When Upstairs can be Heard Downstairs … ALWAYS

By Donna RandallUncategorizedWith 0 comments

Have you ever encountered elderly people who spend most of their conversation time talking over you, interrupting you, and injuring your own eardrums because they insist on hollering at you even though sitting quite close by? Most often, these are the people whose hearing is very poor, but who refuse to admit a failing of any kind, and therefore who do pretty much everything at ear splitting volumes. They also are the folk who seem to yell at you in an accusatory tone that they cannot hear you, and continue to yell at you until you raise your voice to where they can hear you, and then you are hollering at one another, to everyone else’s pleasure. It’s frustrating, isn’t it?

Well, the offshoot of that situation, for live-in caregivers, is that we must learn to like (or at least tolerate) our care recipient’s choice of radio and television programs, or, if you are lucky, you will learn to block out that gnawing noise from downstairs or drown it out with your own noise.
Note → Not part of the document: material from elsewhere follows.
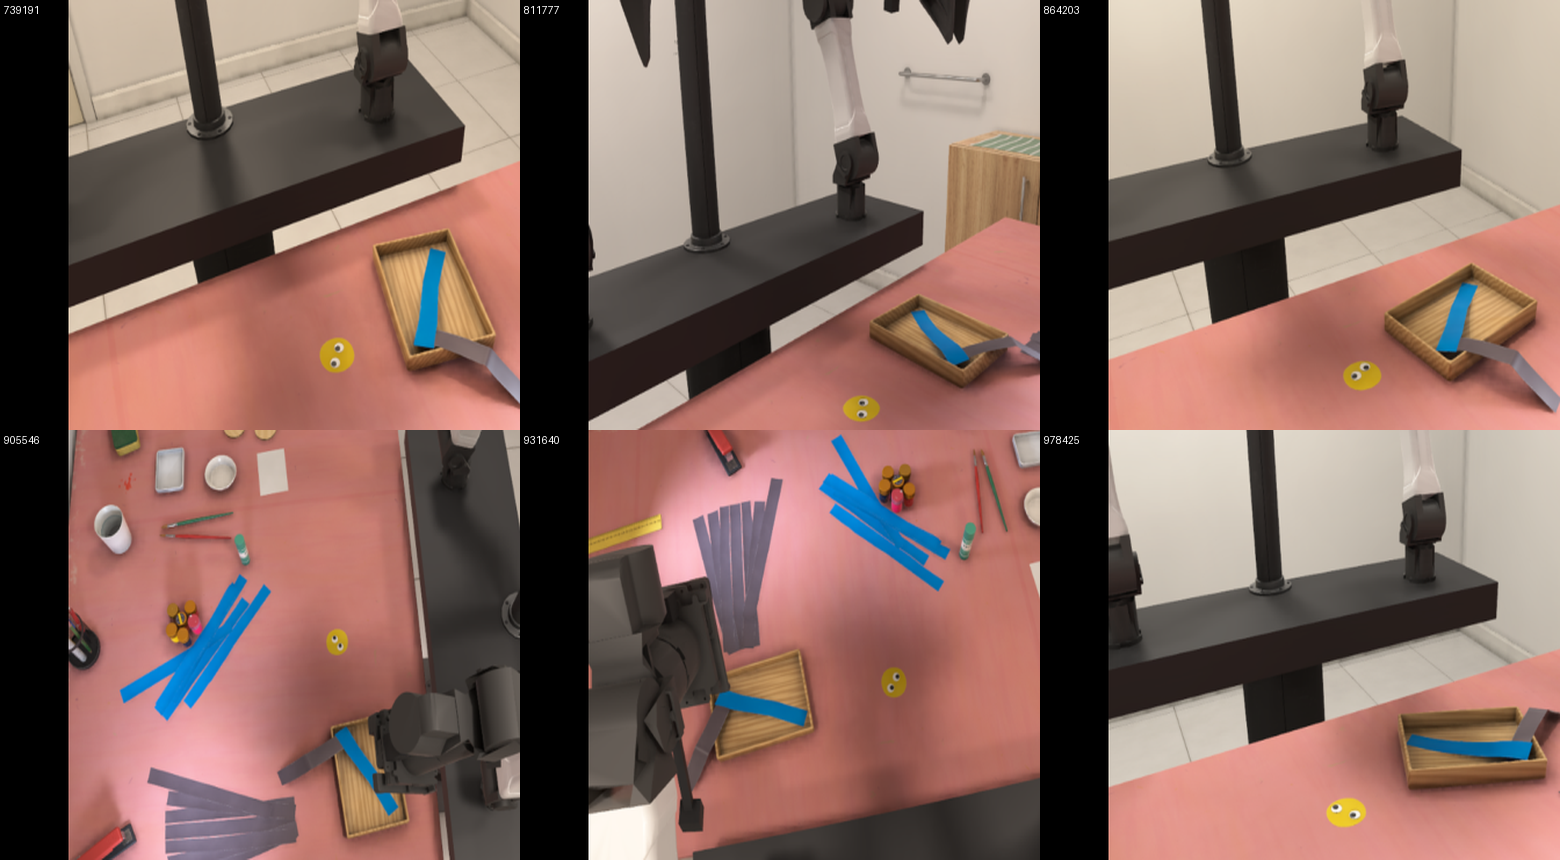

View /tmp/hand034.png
Unfortunately for me, competing noises are a source of tension, aggravation, and complete crazy making … and I have the pleasure of working from my home office, from which I can hear it all, even when I try desperately to not hear any of it. While we’ve discussed the idea of hiring someone to install sound deadening materials between the upstairs and downstairs, we know that the process would be terribly disruptive to all concerned, and we’ve come to realize the one benefit to our care recipient’s absolute refusal to admit to her greatly diminished hearing and therefore to do something about it. That benefit is that we can make as much noise as is humanly possible upstairs, and never have to be concerned about disturbing our care recipient downstairs.